Premier ogłosił to pod koniec nadzwyczajnego posiedzenia Rady Ministrów, zwołanego w celu przeanalizowania "całej sytuacji związanej z pożarami i ich konsekwencjami", na spotkaniu pod przewodnictwem prezydenta Republiki, Marcelo Rebelo de Sousa, na zaproszenie Luísa Montenegro.
W poniedziałek rząd przedłużył stan alarmowy ze względu na ryzyko pożarów do końca czwartku, w świetle prognoz pogody.
Prawo stanowi, że stan wyjątkowy ogłasza rząd w drodze uchwały Rady Ministrów.
Premier wyjaśnił, że ogłoszenie stanu wyjątkowego pozwoli multidyscyplinarnemu zespołowi rządowemu - koordynowanemu przez wiceministra spójności terytorialnej Manuela Castro Almeidę - "zaoferować najbardziej natychmiastowe i pilne wsparcie tym, którzy nie mają schronienia w domu, zakwaterowania na najbliższe dni, tym, którzy zostali bez środków do życia, ubrania się, dostępu do najbardziej podstawowych codziennych potrzeb".

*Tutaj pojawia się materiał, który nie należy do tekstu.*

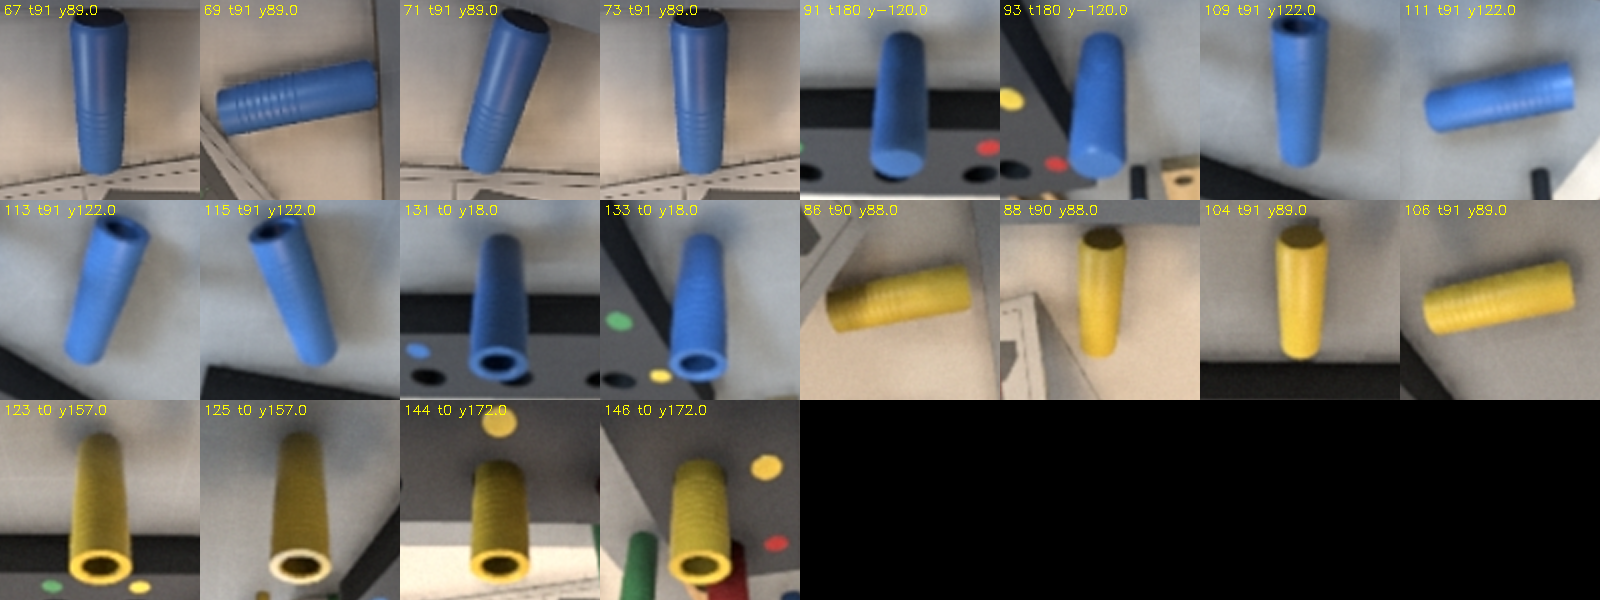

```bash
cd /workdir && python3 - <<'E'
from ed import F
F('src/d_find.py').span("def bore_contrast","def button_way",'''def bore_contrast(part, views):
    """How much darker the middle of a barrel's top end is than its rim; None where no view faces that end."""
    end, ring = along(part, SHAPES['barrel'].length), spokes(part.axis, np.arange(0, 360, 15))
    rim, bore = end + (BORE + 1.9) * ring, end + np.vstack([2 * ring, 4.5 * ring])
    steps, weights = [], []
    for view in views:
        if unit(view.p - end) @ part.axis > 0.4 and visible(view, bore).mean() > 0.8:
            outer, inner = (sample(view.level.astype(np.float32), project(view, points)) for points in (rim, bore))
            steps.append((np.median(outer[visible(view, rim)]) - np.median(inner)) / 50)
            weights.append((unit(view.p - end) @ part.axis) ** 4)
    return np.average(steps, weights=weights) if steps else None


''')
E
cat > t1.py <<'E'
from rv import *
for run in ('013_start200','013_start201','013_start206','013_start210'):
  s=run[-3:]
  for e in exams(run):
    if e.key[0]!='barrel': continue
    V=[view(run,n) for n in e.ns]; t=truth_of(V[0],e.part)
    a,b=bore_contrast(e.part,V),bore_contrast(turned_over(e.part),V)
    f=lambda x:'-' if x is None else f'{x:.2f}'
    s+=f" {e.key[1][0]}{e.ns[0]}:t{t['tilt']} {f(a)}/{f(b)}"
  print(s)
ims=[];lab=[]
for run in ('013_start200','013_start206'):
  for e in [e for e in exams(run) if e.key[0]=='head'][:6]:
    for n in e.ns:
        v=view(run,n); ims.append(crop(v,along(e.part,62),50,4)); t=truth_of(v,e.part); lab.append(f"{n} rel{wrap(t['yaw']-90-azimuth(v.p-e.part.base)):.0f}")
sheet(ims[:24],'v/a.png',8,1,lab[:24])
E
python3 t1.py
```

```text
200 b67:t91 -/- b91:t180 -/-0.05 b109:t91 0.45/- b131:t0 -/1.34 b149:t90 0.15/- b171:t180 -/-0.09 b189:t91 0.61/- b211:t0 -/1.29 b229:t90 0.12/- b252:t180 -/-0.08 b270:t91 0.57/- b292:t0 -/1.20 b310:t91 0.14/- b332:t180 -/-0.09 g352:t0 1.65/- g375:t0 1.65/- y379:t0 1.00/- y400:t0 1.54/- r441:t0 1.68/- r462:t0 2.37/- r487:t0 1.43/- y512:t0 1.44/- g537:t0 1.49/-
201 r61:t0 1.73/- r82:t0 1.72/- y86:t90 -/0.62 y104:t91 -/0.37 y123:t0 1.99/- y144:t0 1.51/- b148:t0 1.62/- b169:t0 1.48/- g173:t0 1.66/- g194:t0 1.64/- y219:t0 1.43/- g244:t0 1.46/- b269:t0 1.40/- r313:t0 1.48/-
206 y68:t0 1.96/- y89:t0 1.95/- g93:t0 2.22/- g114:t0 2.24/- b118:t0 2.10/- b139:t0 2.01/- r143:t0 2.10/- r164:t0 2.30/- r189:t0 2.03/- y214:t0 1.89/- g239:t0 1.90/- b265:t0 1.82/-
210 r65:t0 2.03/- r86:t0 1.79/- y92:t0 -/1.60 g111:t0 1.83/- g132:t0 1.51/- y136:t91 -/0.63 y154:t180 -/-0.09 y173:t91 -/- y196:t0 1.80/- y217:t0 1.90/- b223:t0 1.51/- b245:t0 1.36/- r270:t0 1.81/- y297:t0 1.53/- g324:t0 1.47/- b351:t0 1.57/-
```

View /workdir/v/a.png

"W ramach tego stanu wyjątkowego na tych terytoriach współpracujemy już również z Regionalnymi Komisjami Koordynacji i Rozwoju oraz Narodowym Instytutem Statystyki, aby ocenić wszystkie wyrządzone szkody, tak aby reakcja była jak najszybsza", zapewnił.
Premier powtórzył, że "są ludzie, którzy zostali bez dachu nad głową, są ludzie, którym uniemożliwiono pójście do pracy, są firmy, które nie są w stanie produkować".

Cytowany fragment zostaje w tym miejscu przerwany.